What a morning after! For me, for you, for all of New York! Not until night was beginning to fall, that first of January, was the full impact of the previous night’s wild events apparent, how many hundreds of citizens had perished in violence or in foolish misadventure or of mere exposure, how many shops had been looted, how many public monuments vandalized, how many wallets lifted, how many unwilling bodies violated. Had any city known a night like that since the sack of Byzantium? The populace had gone berserk, and no one had tried to restrain the fury, no one, not even the police. The first scattered reports had it that most of the officers of the law had joined the fun, and, as detailed investigations proceeded throughout the day, it turned out that that had in fact been the case: in the contagion of the moment the men in blue had often led rather than contained the chaos. On the late news came word that Police Commissioner Sudakis, taking personal responsibility for the debacle, had resigned. I saw him on the screen, face rigid, eyes reddened, his fury barely under control; he spoke raggedly of the shame he felt, the disgrace; he talked of the breakdown of morality, even of the decline of urban civilization; he looked like a man who had had no sleep for a week, a pitiful shattered embarrassment of a man, mumbling and coughing, and I prayed silently for the television people to have done with him and go elsewhere. Sudakis’ resignation was my own vindication, but I could take little pleasure in it. At last the scene shifted; we saw the rubble of a five-block area in Brooklyn that had been allowed to burn by absentminded firemen. Yes, yes, Sudakis has resigned. Of course. Reality is conserved; Carvajal’s infallibility is once more confirmed. Who could have anticipated such a turn of events? Not I, not Mayor Quinn, not even Sudakis; but Carvajal had.

I waited a few days, while the city slowly returned to normal; then I phoned Lombroso at his Wall Street office. He wasn’t there, of course. I told the answering machine to program a return call at his earliest convenience. All high city officials were with the mayor at Gracie Mansion virtually on a round-the-clock basis. Fires in every borough had left thousands homeless; the hospitals were stacked three tiers deep with victims of violence and accident; damage claims against the city, mainly for failure to provide proper police protection, were already in the billions and mounting hourly.

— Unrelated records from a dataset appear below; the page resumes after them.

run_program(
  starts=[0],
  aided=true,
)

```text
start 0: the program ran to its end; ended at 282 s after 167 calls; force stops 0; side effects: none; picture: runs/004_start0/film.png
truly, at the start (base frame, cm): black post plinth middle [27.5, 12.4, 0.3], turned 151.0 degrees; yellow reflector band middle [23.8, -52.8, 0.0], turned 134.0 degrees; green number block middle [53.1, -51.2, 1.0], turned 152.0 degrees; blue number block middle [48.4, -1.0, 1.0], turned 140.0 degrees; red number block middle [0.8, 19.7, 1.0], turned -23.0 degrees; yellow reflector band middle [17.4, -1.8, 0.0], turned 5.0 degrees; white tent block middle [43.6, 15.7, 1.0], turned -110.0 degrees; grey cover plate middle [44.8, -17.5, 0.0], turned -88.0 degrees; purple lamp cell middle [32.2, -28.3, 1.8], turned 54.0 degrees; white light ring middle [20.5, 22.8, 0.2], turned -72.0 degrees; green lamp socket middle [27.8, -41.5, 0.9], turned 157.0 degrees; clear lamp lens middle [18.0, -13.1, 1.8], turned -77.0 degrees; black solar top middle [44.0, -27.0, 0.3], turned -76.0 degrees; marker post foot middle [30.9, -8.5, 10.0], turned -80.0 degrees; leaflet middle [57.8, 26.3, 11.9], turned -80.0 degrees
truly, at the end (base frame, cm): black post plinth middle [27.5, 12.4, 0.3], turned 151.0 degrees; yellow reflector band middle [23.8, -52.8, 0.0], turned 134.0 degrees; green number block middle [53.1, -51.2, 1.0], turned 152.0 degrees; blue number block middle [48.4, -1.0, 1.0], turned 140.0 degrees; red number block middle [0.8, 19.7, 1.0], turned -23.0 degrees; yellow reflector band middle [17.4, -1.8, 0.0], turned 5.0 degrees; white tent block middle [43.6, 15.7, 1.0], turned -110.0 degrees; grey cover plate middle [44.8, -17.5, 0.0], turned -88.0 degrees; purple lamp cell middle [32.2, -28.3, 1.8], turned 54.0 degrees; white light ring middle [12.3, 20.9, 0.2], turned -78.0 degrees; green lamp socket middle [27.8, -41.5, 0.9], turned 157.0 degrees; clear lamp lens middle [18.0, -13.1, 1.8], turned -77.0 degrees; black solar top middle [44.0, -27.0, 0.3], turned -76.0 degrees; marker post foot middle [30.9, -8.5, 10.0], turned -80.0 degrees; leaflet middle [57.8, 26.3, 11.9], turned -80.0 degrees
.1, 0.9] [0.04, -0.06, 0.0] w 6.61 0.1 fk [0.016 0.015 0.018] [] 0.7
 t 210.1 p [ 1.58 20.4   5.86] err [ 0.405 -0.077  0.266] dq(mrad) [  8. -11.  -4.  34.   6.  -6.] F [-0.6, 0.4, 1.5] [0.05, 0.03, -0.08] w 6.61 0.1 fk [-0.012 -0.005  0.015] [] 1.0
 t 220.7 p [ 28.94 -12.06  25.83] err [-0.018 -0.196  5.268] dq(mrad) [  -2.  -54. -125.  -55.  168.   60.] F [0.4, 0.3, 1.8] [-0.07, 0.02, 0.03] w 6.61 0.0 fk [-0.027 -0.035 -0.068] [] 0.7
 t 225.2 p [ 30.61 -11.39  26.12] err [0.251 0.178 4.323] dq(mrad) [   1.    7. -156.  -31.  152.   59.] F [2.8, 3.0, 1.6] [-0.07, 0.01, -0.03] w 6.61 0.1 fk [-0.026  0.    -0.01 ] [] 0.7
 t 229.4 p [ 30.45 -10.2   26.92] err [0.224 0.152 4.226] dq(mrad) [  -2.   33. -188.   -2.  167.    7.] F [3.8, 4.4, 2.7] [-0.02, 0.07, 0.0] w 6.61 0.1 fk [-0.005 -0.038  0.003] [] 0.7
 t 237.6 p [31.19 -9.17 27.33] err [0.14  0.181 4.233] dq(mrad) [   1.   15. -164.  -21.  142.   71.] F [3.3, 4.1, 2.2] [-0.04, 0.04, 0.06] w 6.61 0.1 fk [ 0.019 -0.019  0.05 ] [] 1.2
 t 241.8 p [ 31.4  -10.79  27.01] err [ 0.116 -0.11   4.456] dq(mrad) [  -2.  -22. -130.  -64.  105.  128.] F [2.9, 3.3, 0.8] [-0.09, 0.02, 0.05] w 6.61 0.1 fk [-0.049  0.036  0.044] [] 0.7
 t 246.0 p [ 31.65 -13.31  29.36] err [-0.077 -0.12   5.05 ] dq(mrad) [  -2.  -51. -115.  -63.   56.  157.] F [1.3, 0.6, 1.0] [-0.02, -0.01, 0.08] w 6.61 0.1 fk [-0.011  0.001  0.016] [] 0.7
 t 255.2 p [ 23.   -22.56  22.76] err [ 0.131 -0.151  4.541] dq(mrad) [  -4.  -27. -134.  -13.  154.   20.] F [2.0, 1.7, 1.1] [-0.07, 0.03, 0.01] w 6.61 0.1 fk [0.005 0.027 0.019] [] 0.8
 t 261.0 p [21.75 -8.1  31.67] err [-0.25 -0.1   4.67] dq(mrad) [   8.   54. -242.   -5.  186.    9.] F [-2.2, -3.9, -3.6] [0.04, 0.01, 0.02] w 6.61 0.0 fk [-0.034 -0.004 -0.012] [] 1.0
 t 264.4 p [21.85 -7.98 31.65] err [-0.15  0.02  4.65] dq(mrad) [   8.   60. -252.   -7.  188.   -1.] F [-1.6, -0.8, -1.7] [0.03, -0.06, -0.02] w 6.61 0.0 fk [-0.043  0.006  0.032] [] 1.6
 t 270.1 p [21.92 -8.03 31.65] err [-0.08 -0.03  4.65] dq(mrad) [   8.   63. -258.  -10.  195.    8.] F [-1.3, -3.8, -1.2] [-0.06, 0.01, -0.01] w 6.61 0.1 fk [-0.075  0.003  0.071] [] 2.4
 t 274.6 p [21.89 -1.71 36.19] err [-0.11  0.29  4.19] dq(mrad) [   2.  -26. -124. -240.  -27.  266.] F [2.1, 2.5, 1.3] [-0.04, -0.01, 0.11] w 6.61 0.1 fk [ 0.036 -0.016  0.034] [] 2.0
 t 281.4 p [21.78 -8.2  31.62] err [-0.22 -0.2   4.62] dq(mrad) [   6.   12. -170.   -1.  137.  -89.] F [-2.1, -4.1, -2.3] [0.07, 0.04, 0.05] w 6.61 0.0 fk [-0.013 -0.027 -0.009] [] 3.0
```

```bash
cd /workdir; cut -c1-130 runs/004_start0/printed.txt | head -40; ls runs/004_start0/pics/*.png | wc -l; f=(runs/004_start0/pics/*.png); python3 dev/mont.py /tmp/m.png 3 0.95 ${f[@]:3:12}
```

Then, too, there was the damage to the city’s public image to deal with. Since entering office Quinn had painstakingly tried to restore the reputation New York had had in the middle of the twentieth century as the nation’s most exciting, vital, stimulating city, the true capital of the planet and the center of all that was interesting, a city that was thrilling yet safe for visitors. All that had been ruined in one orgiastic night more in keeping with the nation’s familiar view of New York as a brutal, insane, ferocious, filthy zoo. So I heard nothing from Lombroso until the middle of January, when things were fairly quiet again, and by the time he called I had given up hearing from him at all.